Deux approches se dégagent. La première, menée par la Délégation générale à l’aviation civile (DGAC) envisage la reconversion du site en aérodrome civil avec, en particulier, l’arrivée de l’aviation d’affaires et un certain nombre d’activités industrielles du secteur aéronautique.

La seconde, confiée à l’agence Devillers, pourrait privilégier, sur 160 ha un projet urbain comportant plusieurs milliers de logements, des entreprises des secteurs industriels et tertiaires et des espaces verts.

Avant fin janvier

Le choix entre ces deux solutions devrait intervenir dans les toutes prochaines semaines, probablement avant fin janvier. Il est fortement attendu aussi bien par les riverains que par un certain nombre d’associations. Ainsi, le collectif Francazal a, lors d’un rassemblement place du Capitole, réaffirmé son opposition au maintien de la piste « qui provoquerait nombre de nuisances ». En revanche, les partisans de sa conservation avancent qu’elle serait utile pour le délestage de certaines activités aéronautiques de Blagnac.

Lors du dernier conseil municipal, Patrick Aubin, conseiller d’opposition, a estimé : « Qu’un certain nombre d’habitants résidant dans la zone de nuisances de Francazal veuillent voir l’activité aéronautique disparaître, on peut comprendre la spéculation sous-jacente liée à cette disparition. Mais c’est l’expression d’objectifs d’intérêt privé non dénué d’hypocrisie. En effet, alors que l’aéroport de Francazal existe depuis près de 90 ans, peu de personnes sont aujourd’hui en mesure de dire : « Je ne savais pas qu’il y avait un aéroport ». »

Il réaffirme aujourd’hui : « Je dénonce cette campagne d’intoxication et de dénigrement sur l’aviation civile.

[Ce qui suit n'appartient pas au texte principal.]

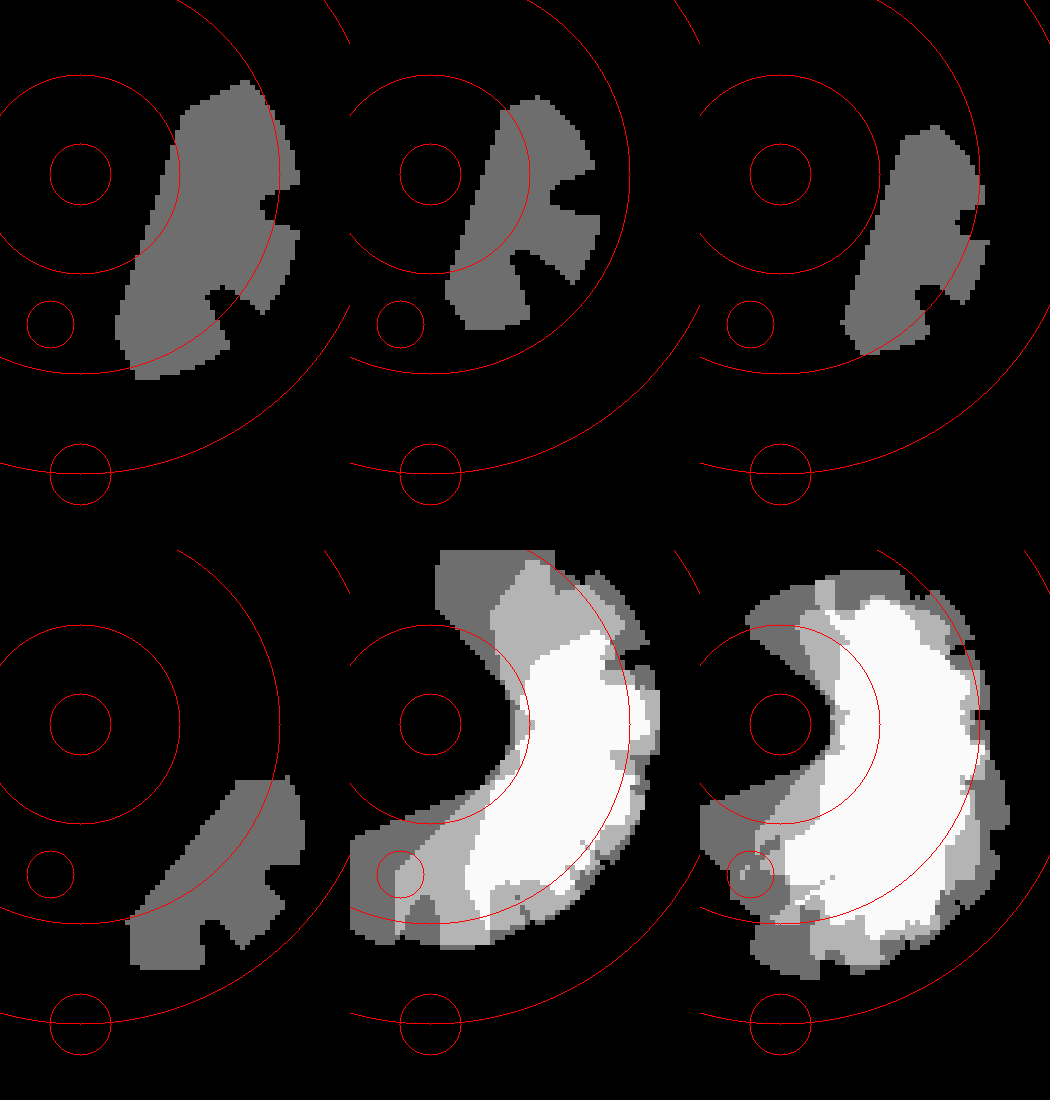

L’intérêt général est de répondre à la création d’emplois durables ».

Une question sensible

Aussi a-t-il soumis un vœu selon lequel le conseil municipal de Tournefeuille exprimerait « son entier soutien à l’ensemble de la filière, équipementiers, sous-traitants et personnel de l’aviation civile et qu’il ne s’associe pas à cette campagne d’affichage. »

Le maire de Tournefeuille, Claude Raynal, relevant que Francazal n’était pas cité dans le vœu mais seulement en préambule, a décidé de ne pas soumettre le vœu au vote. « C’est une question sensible et délicate », a-t-il concédé. « Il faut être prudent ». Et de rappeler que l’État, propriétaire du site, a pris la décision de retirer l’armée, et qu’il lui appartient donc de trancher entre les différentes solutions. « Il est trop tôt pour intervenir ».

2 commentaires “Projet urbain ou aviation civile : l’avenir de Francazal divise”

  1. Le Collectif Francazal n’a en aucun cas « dénigré », encore moins attaqué l’industrie aéronautique ou l’aviation civile.
    Simplement, il s’oppose à la création d’un deuxième aéroport au sein de l’agglomération toulousaine.

    Dans l’étude des solutions de reconversion de Francazal, nous ne contestons pas qu’on puisse avancer des arguments économiques ou des considérations historiques, mais nous demandons qu’on prenne d’abord en compte les arguments environnementaux. Il faut que l’expertise soit conduite dans le respect des critères du développement durable.

    Dans les commentaires suivants, M. Aubin cite les précédents de Lyon-Bron et Paris-Le Bourget. Mais est-ce un exemple à suivre ? Les riverains du Bourget n’en peuvent plus, comme en témoignent de nombreux documents, comme celui-ci.

    Précisons également que la comparaison de Francazal à Lyon-Bron et Paris-Le Bourget est mal venue, car ces deux derniers aéroports étaient les aéroports uniques de Lyon et Paris, qu’on a délesté en créant des plateformes nouvelles (Lyon Saint Exupéry et Paris Orly) dans des secteurs moins urbanisés. Si l’on voulait réaliser la même opération sur Toulouse, Blagnac serait délesté de tout le trafic passager et fret au profit d’une nouvelle plateforme située à l’extérieur de l’agglomération.